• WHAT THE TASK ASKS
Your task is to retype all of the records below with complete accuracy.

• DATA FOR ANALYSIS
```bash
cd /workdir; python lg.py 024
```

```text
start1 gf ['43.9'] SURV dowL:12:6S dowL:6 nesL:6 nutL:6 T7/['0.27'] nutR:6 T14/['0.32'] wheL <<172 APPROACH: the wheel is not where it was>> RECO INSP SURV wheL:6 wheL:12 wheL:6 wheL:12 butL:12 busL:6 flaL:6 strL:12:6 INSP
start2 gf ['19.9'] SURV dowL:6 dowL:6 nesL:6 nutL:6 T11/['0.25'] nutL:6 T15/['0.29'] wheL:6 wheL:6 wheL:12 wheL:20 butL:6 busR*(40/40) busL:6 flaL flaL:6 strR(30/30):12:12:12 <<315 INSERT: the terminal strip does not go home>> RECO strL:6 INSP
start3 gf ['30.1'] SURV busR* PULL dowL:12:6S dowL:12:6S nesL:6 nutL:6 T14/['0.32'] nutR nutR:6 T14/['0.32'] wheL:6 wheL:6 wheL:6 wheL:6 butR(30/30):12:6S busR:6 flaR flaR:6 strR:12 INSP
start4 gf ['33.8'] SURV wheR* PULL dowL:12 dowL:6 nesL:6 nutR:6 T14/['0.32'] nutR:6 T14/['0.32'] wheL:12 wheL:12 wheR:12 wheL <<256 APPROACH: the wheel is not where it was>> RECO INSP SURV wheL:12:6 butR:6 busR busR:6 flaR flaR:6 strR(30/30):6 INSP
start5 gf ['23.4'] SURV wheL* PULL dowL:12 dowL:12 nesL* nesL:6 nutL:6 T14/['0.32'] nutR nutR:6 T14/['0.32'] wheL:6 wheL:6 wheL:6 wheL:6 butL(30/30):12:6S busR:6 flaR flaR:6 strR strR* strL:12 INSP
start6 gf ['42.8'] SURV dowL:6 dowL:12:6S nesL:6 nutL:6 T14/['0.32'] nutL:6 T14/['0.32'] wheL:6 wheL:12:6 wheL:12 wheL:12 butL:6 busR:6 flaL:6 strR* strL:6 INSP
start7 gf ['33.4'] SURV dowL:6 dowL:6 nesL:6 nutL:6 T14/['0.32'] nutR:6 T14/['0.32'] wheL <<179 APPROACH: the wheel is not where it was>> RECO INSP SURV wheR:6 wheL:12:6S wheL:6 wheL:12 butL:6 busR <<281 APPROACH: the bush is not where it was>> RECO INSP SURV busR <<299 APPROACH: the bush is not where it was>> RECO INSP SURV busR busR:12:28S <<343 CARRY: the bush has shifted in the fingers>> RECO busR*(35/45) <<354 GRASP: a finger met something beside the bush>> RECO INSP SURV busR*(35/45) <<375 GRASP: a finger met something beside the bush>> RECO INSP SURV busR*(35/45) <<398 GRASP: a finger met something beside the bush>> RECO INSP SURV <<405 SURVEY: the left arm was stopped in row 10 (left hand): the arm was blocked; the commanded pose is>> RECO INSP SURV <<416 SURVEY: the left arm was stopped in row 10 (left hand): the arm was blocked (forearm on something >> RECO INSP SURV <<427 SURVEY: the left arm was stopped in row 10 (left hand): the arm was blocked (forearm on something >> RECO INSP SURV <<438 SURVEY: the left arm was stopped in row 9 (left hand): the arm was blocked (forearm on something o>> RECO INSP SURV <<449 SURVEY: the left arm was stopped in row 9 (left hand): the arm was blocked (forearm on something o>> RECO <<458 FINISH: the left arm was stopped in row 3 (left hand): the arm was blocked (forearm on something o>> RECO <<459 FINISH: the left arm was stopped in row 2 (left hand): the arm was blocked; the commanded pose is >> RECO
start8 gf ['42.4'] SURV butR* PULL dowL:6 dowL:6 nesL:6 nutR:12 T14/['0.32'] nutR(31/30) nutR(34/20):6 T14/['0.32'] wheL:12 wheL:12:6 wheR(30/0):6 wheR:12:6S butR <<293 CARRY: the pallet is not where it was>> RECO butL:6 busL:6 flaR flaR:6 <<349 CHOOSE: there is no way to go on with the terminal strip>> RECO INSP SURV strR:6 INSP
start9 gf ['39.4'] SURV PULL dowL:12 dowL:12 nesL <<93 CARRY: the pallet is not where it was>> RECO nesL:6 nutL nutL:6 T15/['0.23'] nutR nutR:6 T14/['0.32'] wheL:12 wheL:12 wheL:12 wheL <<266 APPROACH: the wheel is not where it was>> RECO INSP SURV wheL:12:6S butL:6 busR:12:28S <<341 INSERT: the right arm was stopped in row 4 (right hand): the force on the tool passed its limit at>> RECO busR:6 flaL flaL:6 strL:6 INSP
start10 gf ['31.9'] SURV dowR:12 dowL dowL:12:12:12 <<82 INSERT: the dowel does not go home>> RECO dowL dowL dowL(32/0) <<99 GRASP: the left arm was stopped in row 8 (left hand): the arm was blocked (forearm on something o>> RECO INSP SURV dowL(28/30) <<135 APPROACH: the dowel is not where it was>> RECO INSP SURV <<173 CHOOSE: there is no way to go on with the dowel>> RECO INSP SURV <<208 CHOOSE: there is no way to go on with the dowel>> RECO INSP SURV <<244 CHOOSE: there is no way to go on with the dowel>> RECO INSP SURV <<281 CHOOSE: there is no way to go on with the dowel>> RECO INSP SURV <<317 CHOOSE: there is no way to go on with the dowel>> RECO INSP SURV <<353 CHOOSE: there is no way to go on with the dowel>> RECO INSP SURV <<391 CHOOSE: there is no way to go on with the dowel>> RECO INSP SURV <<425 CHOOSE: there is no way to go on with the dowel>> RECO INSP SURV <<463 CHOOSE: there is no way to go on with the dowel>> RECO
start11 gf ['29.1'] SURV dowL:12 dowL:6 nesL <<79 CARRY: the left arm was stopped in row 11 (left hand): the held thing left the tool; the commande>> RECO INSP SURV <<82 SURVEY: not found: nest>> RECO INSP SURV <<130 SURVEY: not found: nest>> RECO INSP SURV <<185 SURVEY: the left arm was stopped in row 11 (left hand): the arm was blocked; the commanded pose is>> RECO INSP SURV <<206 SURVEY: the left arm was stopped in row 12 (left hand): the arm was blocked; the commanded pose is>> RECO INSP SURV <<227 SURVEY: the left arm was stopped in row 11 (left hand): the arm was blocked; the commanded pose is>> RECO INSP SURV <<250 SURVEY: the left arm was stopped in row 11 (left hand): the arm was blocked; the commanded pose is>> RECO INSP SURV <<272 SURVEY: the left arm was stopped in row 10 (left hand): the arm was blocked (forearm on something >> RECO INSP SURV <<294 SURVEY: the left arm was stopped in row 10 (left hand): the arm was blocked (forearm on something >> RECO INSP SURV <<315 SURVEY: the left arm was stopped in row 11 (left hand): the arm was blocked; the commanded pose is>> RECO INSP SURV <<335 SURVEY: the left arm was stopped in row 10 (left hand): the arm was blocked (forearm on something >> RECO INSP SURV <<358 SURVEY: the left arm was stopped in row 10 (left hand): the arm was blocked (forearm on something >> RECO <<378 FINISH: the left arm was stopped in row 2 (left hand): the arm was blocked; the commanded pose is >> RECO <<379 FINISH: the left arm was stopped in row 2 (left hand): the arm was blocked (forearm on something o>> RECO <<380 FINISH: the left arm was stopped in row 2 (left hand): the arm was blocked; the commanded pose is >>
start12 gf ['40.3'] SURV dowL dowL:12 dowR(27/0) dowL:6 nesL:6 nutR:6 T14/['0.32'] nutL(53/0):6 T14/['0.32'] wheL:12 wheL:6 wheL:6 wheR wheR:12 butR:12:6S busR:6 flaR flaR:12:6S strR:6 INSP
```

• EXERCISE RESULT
```bash
cd /workdir; python lg.py 024
```

```text
start1 gf ['43.9'] SURV dowL:12:6S dowL:6 nesL:6 nutL:6 T7/['0.27'] nutR:6 T14/['0.32'] wheL <<172 APPROACH: the wheel is not where it was>> RECO INSP SURV wheL:6 wheL:12 wheL:6 wheL:12 butL:12 busL:6 flaL:6 strL:12:6 INSP
start2 gf ['19.9'] SURV dowL:6 dowL:6 nesL:6 nutL:6 T11/['0.25'] nutL:6 T15/['0.29'] wheL:6 wheL:6 wheL:12 wheL:20 butL:6 busR*(40/40) busL:6 flaL flaL:6 strR(30/30):12:12:12 <<315 INSERT: the terminal strip does not go home>> RECO strL:6 INSP
start3 gf ['30.1'] SURV busR* PULL dowL:12:6S dowL:12:6S nesL:6 nutL:6 T14/['0.32'] nutR nutR:6 T14/['0.32'] wheL:6 wheL:6 wheL:6 wheL:6 butR(30/30):12:6S busR:6 flaR flaR:6 strR:12 INSP
start4 gf ['33.8'] SURV wheR* PULL dowL:12 dowL:6 nesL:6 nutR:6 T14/['0.32'] nutR:6 T14/['0.32'] wheL:12 wheL:12 wheR:12 wheL <<256 APPROACH: the wheel is not where it was>> RECO INSP SURV wheL:12:6 butR:6 busR busR:6 flaR flaR:6 strR(30/30):6 INSP
start5 gf ['23.4'] SURV wheL* PULL dowL:12 dowL:12 nesL* nesL:6 nutL:6 T14/['0.32'] nutR nutR:6 T14/['0.32'] wheL:6 wheL:6 wheL:6 wheL:6 butL(30/30):12:6S busR:6 flaR flaR:6 strR strR* strL:12 INSP
start6 gf ['42.8'] SURV dowL:6 dowL:12:6S nesL:6 nutL:6 T14/['0.32'] nutL:6 T14/['0.32'] wheL:6 wheL:12:6 wheL:12 wheL:12 butL:6 busR:6 flaL:6 strR* strL:6 INSP
start7 gf ['33.4'] SURV dowL:6 dowL:6 nesL:6 nutL:6 T14/['0.32'] nutR:6 T14/['0.32'] wheL <<179 APPROACH: the wheel is not where it was>> RECO INSP SURV wheR:6 wheL:12:6S wheL:6 wheL:12 butL:6 busR <<281 APPROACH: the bush is not where it was>> RECO INSP SURV busR <<299 APPROACH: the bush is not where it was>> RECO INSP SURV busR busR:12:28S <<343 CARRY: the bush has shifted in the fingers>> RECO busR*(35/45) <<354 GRASP: a finger met something beside the bush>> RECO INSP SURV busR*(35/45) <<375 GRASP: a finger met something beside the bush>> RECO INSP SURV busR*(35/45) <<398 GRASP: a finger met something beside the bush>> RECO INSP SURV <<405 SURVEY: the left arm was stopped in row 10 (left hand): the arm was blocked; the commanded pose is>> RECO INSP SURV <<416 SURVEY: the left arm was stopped in row 10 (left hand): the arm was blocked (forearm on something >> RECO INSP SURV <<427 SURVEY: the left arm was stopped in row 10 (left hand): the arm was blocked (forearm on something >> RECO INSP SURV <<438 SURVEY: the left arm was stopped in row 9 (left hand): the arm was blocked (forearm on something o>> RECO INSP SURV <<449 SURVEY: the left arm was stopped in row 9 (left hand): the arm was blocked (forearm on something o>> RECO <<458 FINISH: the left arm was stopped in row 3 (left hand): the arm was blocked (forearm on something o>> RECO <<459 FINISH: the left arm was stopped in row 2 (left hand): the arm was blocked; the commanded pose is >> RECO
start8 gf ['42.4'] SURV butR* PULL dowL:6 dowL:6 nesL:6 nutR:12 T14/['0.32'] nutR(31/30) nutR(34/20):6 T14/['0.32'] wheL:12 wheL:12:6 wheR(30/0):6 wheR:12:6S butR <<293 CARRY: the pallet is not where it was>> RECO butL:6 busL:6 flaR flaR:6 <<349 CHOOSE: there is no way to go on with the terminal strip>> RECO INSP SURV strR:6 INSP
start9 gf ['39.4'] SURV PULL dowL:12 dowL:12 nesL <<93 CARRY: the pallet is not where it was>> RECO nesL:6 nutL nutL:6 T15/['0.23'] nutR nutR:6 T14/['0.32'] wheL:12 wheL:12 wheL:12 wheL <<266 APPROACH: the wheel is not where it was>> RECO INSP SURV wheL:12:6S butL:6 busR:12:28S <<341 INSERT: the right arm was stopped in row 4 (right hand): the force on the tool passed its limit at>> RECO busR:6 flaL flaL:6 strL:6 INSP
start10 gf ['31.9'] SURV dowR:12 dowL dowL:12:12:12 <<82 INSERT: the dowel does not go home>> RECO dowL dowL dowL(32/0) <<99 GRASP: the left arm was stopped in row 8 (left hand): the arm was blocked (forearm on something o>> RECO INSP SURV dowL(28/30) <<135 APPROACH: the dowel is not where it was>> RECO INSP SURV <<173 CHOOSE: there is no way to go on with the dowel>> RECO INSP SURV <<208 CHOOSE: there is no way to go on with the dowel>> RECO INSP SURV <<244 CHOOSE: there is no way to go on with the dowel>> RECO INSP SURV <<281 CHOOSE: there is no way to go on with the dowel>> RECO INSP SURV <<317 CHOOSE: there is no way to go on with the dowel>> RECO INSP SURV <<353 CHOOSE: there is no way to go on with the dowel>> RECO INSP SURV <<391 CHOOSE: there is no way to go on with the dowel>> RECO INSP SURV <<425 CHOOSE: there is no way to go on with the dowel>> RECO INSP SURV <<463 CHOOSE: there is no way to go on with the dowel>> RECO
start11 gf ['29.1'] SURV dowL:12 dowL:6 nesL <<79 CARRY: the left arm was stopped in row 11 (left hand): the held thing left the tool; the commande>> RECO INSP SURV <<82 SURVEY: not found: nest>> RECO INSP SURV <<130 SURVEY: not found: nest>> RECO INSP SURV <<185 SURVEY: the left arm was stopped in row 11 (left hand): the arm was blocked; the commanded pose is>> RECO INSP SURV <<206 SURVEY: the left arm was stopped in row 12 (left hand): the arm was blocked; the commanded pose is>> RECO INSP SURV <<227 SURVEY: the left arm was stopped in row 11 (left hand): the arm was blocked; the commanded pose is>> RECO INSP SURV <<250 SURVEY: the left arm was stopped in row 11 (left hand): the arm was blocked; the commanded pose is>> RECO INSP SURV <<272 SURVEY: the left arm was stopped in row 10 (left hand): the arm was blocked (forearm on something >> RECO INSP SURV <<294 SURVEY: the left arm was stopped in row 10 (left hand): the arm was blocked (forearm on something >> RECO INSP SURV <<315 SURVEY: the left arm was stopped in row 11 (left hand): the arm was blocked; the commanded pose is>> RECO INSP SURV <<335 SURVEY: the left arm was stopped in row 10 (left hand): the arm was blocked (forearm on something >> RECO INSP SURV <<358 SURVEY: the left arm was stopped in row 10 (left hand): the arm was blocked (forearm on something >> RECO <<378 FINISH: the left arm was stopped in row 2 (left hand): the arm was blocked; the commanded pose is >> RECO <<379 FINISH: the left arm was stopped in row 2 (left hand): the arm was blocked (forearm on something o>> RECO <<380 FINISH: the left arm was stopped in row 2 (left hand): the arm was blocked; the commanded pose is >>
start12 gf ['40.3'] SURV dowL dowL:12 dowR(27/0) dowL:6 nesL:6 nutR:6 T14/['0.32'] nutL(53/0):6 T14/['0.32'] wheL:12 wheL:6 wheL:6 wheR wheR:12 butR:12:6S busR:6 flaR flaR:12:6S strR:6 INSP
```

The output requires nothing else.